Le film semble aussi se refuser au spectaculaire, tant et si bien que les quelques scènes d'action qui le parsèment sont extrêmement pauvres, en termes de mise en images comme de chorégraphies. Tout est filmé de trop loin et trop rapidement pour susciter un quelconque intérêt et les combats au corps à corps souffrent d'une infinie mollesse, qui rend certains affrontements presque risibles…
« Ton destin t'appelle »
Une nouvelle adaptation de Dune sur grand écran est un pari osé, que Denis Villeneuve a joliment relevé dans les grandes largeurs. L'univers n'a jamais paru aussi réel, aussi tangible que dans cette version à la direction artistique parfaitement exécutée.
On peut aussi saluer rapidement le concours d'Hans Zimmer, qui n'avait pas été aussi inspiré depuis plusieurs années, ou la photographie désaturée de l'ensemble, très élégante… mais parfois trop sombre aussi.
Dune ne manque ni de souffle, ni d'audace, seulement de cœur. Comme l'indique le titre en début de film, nous n'avons vu ici que la première partie de l'histoire ; aussi, on espère qu'après cette longue introduction, Denis Villeneuve et ses équipes lâcheront les chevaux pour nous proposer une véritable épopée spatiale, davantage qu'un somptueux livre d'images.
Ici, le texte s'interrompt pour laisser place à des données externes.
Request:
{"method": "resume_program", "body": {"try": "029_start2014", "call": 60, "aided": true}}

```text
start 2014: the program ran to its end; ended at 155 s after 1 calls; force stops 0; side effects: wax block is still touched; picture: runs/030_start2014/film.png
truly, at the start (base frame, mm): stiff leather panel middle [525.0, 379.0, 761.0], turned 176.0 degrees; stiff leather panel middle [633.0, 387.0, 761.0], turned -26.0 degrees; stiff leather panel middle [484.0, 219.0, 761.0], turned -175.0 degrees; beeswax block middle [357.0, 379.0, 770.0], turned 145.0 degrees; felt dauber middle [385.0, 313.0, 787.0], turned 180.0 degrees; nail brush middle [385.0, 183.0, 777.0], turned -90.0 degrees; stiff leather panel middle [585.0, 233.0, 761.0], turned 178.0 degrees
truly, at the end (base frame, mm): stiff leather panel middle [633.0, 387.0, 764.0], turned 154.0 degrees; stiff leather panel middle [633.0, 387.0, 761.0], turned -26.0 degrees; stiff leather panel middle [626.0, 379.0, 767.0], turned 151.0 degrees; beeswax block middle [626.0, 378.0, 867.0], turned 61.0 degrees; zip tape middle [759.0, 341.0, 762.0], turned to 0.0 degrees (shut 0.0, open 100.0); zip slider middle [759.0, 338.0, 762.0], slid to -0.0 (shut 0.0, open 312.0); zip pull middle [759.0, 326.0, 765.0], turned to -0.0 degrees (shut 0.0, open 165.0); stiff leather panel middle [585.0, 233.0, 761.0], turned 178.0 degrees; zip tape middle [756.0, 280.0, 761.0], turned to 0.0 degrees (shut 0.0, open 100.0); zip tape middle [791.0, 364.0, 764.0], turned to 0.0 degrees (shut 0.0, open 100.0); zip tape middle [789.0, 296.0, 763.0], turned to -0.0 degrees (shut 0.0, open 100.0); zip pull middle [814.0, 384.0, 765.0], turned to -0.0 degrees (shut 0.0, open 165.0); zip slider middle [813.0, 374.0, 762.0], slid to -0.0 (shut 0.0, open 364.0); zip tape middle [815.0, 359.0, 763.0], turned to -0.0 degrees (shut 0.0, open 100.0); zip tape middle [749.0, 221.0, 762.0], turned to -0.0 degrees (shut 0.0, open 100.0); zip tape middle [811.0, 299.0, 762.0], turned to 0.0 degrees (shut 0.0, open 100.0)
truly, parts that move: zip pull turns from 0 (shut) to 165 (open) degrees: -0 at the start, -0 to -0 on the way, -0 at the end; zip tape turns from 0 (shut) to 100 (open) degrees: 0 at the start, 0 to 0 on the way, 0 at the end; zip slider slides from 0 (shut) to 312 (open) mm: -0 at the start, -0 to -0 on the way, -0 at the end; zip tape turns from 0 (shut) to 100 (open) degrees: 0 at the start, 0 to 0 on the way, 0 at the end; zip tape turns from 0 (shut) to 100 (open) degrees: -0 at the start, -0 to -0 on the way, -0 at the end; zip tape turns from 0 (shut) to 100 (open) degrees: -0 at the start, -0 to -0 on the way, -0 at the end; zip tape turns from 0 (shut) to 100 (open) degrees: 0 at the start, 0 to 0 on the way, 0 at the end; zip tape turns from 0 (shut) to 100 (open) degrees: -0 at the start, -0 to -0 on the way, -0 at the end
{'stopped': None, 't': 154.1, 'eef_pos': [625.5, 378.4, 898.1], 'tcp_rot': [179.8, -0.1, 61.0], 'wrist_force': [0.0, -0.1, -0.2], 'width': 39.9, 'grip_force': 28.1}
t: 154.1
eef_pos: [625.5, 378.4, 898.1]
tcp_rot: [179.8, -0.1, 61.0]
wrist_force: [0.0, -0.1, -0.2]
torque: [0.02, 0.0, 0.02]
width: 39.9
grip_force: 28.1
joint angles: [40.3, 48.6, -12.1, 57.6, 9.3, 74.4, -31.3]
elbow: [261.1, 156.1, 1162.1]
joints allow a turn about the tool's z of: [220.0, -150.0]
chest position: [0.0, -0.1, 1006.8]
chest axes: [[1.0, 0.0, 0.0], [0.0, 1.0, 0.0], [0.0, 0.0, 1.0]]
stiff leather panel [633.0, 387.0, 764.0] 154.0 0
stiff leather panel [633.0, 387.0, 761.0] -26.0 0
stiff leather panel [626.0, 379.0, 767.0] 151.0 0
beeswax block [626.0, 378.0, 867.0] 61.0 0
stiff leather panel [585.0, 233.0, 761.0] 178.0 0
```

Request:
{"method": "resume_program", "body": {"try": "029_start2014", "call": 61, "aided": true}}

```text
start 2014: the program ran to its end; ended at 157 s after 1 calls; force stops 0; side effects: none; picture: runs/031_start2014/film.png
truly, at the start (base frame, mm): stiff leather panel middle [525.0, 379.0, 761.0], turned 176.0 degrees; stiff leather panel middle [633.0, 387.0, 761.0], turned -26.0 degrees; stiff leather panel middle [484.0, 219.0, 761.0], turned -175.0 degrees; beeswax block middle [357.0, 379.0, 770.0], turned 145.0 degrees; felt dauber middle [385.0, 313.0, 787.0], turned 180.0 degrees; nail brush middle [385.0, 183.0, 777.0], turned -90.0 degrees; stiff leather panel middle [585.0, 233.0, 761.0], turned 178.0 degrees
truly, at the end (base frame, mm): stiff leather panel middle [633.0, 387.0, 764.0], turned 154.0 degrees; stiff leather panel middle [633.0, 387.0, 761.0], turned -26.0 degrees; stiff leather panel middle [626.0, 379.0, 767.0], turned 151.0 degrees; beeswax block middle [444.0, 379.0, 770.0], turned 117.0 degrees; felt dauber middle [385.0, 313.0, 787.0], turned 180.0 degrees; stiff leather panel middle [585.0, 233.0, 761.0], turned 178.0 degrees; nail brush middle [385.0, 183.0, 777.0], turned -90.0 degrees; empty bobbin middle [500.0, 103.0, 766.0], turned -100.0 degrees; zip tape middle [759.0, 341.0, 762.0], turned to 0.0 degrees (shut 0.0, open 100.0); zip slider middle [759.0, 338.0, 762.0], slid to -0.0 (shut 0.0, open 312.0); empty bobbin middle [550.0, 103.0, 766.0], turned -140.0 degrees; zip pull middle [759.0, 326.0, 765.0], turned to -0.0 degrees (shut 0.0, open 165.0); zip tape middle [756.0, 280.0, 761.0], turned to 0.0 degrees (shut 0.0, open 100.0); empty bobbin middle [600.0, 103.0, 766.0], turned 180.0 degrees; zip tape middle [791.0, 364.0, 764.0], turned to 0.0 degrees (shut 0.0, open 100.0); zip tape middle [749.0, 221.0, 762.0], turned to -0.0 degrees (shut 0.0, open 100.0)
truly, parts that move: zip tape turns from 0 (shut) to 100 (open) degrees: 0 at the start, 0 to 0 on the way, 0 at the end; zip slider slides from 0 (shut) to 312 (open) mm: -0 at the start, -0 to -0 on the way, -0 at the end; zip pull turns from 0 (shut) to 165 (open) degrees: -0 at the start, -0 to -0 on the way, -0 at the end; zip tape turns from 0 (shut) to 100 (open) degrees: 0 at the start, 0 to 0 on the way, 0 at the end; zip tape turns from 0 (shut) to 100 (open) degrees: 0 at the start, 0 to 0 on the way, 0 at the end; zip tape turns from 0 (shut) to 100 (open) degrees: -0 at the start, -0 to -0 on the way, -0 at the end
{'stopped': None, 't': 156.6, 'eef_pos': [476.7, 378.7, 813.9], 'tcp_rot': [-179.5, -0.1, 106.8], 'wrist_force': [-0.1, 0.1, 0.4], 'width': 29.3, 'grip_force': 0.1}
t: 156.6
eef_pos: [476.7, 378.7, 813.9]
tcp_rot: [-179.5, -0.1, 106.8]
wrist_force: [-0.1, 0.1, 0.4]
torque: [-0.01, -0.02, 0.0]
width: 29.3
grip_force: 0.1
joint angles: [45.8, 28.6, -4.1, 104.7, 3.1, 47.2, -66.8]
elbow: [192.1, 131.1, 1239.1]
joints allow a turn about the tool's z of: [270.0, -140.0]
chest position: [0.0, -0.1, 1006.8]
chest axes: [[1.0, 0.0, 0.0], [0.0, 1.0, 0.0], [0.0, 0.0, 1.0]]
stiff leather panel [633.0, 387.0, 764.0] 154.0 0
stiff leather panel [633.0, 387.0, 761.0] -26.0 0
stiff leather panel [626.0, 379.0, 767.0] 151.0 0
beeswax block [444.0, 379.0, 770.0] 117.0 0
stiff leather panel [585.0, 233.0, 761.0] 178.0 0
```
Qu'en pense-t-on dans · S | F · ?
Dune de Villeneuve était pour moi la première vraie incursion dans l'univers de Frank Herbert et je ressors de l'expérience avec un petit goût d'inachevé.
Cela faisait bien longtemps qu'un pareil spectacle ne m'avait été proposé sur grand écran et Dune redonne d'une certaine manière ses lettres de noblesse au space opera, un genre trop souvent absent des salles de cinéma. L'univers, sa complexité et ses personnages m'ont intrigué, certaines images resteront sans doute gravées pour de nombreuses années dans ma mémoire… Pourtant il m'a manqué une vraie proximité avec le héros et les différents protagonistes pour me donner l'envie fébrile d'y retourner encore et encore.
Si Dune est plaisant à suivre et à contempler, mais passé la stupéfaction de quelques plans magistraux de maîtrise, je n'ai ressenti que peu d'émotions et en cela je suis très triste…
Dune est à retrouver depuis le 15 septembre 2021 dans les salles de cinéma.